Бесконечная спираль, произрастающая в космосе гигантским глистом,
Фиалка в фиолетовой чалме факира, взбирающегося в ёмкое чрево фиакра,
Растворяющегося в сумраке, мглистом, как суглинок, скопившийся под мостом.
Подкидыш, взращённый Володей Шараповым, вырос в известного серийного убийцу.
Из подсобки была дверь на улицу, улица вела в занятую шведами станицу.
Переворачивая страницу книги, княгиня фиги с тарелки бросала коту Ваське.
Тот фиги-то жрал, гордость свою поправ, но мечтал лишь о переливчатом озёрном карасике.
Индексы капиталистических экономик физиономии имели кислые.
Болезнь Альцгеймера превозмогающий гномик взобрался на плечи Голиафа, под тяжестью неба отвислые.
Боги на это взирали сквозь пальцы, в пяльцы погруженные, с узловатыми костяшками.

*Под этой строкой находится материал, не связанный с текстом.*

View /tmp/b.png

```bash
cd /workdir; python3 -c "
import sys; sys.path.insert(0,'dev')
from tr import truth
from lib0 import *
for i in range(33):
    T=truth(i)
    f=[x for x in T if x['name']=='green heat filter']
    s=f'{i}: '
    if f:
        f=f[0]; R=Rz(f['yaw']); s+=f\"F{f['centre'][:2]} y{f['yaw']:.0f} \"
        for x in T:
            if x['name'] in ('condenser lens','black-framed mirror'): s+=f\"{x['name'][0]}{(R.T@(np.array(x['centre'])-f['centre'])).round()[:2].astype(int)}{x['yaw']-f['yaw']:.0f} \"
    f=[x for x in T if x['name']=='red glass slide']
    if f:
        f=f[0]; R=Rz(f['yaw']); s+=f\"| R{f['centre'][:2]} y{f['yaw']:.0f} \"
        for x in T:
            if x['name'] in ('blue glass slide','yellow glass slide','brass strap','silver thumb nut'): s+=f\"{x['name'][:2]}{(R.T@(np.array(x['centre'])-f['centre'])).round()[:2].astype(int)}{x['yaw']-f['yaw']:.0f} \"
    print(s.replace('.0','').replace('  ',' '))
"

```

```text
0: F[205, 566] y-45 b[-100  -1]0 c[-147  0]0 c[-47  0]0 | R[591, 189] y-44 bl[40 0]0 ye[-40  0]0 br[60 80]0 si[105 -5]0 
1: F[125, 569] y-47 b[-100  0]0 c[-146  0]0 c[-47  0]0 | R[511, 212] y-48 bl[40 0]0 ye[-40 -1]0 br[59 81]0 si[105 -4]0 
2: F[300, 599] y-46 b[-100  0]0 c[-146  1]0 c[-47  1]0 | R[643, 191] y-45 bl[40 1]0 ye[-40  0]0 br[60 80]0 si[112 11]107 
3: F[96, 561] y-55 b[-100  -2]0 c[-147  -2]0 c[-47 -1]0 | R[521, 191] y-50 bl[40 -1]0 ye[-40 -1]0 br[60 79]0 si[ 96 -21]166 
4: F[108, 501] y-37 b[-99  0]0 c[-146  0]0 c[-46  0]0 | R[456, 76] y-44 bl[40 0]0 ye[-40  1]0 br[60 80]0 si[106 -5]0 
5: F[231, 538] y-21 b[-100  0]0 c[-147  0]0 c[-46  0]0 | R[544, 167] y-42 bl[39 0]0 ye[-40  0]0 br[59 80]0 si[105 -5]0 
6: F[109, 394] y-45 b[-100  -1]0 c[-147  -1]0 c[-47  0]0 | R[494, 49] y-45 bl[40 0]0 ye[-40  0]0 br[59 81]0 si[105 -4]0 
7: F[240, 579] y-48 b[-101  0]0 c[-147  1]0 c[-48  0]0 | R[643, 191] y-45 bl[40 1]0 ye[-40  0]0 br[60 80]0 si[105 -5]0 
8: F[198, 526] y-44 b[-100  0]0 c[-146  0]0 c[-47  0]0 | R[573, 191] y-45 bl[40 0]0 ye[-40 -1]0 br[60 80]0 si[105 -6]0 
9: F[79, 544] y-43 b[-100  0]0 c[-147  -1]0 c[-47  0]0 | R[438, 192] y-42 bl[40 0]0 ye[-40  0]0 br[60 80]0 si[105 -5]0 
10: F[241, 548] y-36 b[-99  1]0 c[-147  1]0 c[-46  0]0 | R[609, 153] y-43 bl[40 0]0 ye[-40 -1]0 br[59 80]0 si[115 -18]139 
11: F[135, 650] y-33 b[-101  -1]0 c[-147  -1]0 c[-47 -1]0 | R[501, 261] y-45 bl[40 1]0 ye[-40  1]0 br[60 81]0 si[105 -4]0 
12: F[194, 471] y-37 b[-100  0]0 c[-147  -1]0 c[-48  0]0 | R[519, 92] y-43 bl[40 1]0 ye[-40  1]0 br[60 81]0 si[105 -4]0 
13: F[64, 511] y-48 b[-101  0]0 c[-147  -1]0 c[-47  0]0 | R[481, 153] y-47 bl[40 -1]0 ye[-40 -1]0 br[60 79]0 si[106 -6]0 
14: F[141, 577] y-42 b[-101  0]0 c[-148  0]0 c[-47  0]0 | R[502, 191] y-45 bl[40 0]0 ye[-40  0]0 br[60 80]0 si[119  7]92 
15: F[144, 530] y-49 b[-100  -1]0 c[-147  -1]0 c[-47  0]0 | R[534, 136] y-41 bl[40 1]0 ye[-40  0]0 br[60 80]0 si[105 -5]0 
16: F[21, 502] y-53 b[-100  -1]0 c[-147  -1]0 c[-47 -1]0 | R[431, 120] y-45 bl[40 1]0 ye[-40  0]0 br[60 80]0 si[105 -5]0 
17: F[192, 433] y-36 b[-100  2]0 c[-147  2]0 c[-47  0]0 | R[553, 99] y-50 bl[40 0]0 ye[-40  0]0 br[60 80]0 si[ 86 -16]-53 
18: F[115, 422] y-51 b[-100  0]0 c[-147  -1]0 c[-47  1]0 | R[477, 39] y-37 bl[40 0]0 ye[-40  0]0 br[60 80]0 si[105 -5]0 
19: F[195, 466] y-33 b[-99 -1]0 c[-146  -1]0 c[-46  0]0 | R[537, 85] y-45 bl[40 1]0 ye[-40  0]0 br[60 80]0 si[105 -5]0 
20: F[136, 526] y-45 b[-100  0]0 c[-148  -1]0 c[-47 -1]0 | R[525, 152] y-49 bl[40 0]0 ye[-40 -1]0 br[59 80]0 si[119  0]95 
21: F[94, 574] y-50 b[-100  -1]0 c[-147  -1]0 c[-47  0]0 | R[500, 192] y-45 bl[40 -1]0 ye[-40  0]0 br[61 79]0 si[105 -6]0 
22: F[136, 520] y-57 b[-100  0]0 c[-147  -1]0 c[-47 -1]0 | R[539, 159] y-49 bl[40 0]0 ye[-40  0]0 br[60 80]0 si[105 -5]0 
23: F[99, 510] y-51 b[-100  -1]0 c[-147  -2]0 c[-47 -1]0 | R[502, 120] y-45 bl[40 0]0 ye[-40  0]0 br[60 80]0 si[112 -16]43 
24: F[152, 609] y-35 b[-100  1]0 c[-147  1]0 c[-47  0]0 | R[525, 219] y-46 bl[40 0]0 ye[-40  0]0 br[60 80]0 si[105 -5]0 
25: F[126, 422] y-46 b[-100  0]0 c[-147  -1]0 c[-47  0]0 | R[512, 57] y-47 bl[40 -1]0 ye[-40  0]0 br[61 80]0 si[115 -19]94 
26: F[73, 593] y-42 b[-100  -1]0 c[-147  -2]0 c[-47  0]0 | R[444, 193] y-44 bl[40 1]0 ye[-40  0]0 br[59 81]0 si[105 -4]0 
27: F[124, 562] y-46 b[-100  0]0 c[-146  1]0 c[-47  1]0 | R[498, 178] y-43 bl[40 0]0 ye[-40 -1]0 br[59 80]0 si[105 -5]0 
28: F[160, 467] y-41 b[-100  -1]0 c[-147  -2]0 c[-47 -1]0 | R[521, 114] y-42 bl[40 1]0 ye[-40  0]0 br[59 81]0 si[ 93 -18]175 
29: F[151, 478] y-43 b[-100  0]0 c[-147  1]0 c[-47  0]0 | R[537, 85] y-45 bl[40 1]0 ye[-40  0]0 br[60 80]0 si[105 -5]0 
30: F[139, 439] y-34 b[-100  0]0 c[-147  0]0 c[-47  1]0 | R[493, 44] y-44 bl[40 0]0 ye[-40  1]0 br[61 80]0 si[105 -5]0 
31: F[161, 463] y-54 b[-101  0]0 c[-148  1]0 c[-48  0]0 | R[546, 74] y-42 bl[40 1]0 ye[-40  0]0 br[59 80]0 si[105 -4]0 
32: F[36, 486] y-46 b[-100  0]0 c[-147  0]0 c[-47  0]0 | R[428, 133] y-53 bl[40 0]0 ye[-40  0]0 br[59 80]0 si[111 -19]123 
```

Чёрный Ангел играл на тамтамах, обтянутых изношенными тельняшками.
Знаешь, во рту моём привкус железных гвоздей всегда переходит в палитру мочёных груш.
Ты говоришь мне: «Go fuck yourself» – я намазываю на бутерброд бабой Клавою изготовленный бабагануш.
Ты говоришь мне: «Eat shit and die» – я перелистываю пожелтевшие списки умерших душ.
Ты говоришь мне: «You fucking asshole» – оркестр в телевизоре играет марши по поводу новых правительственных чинуш.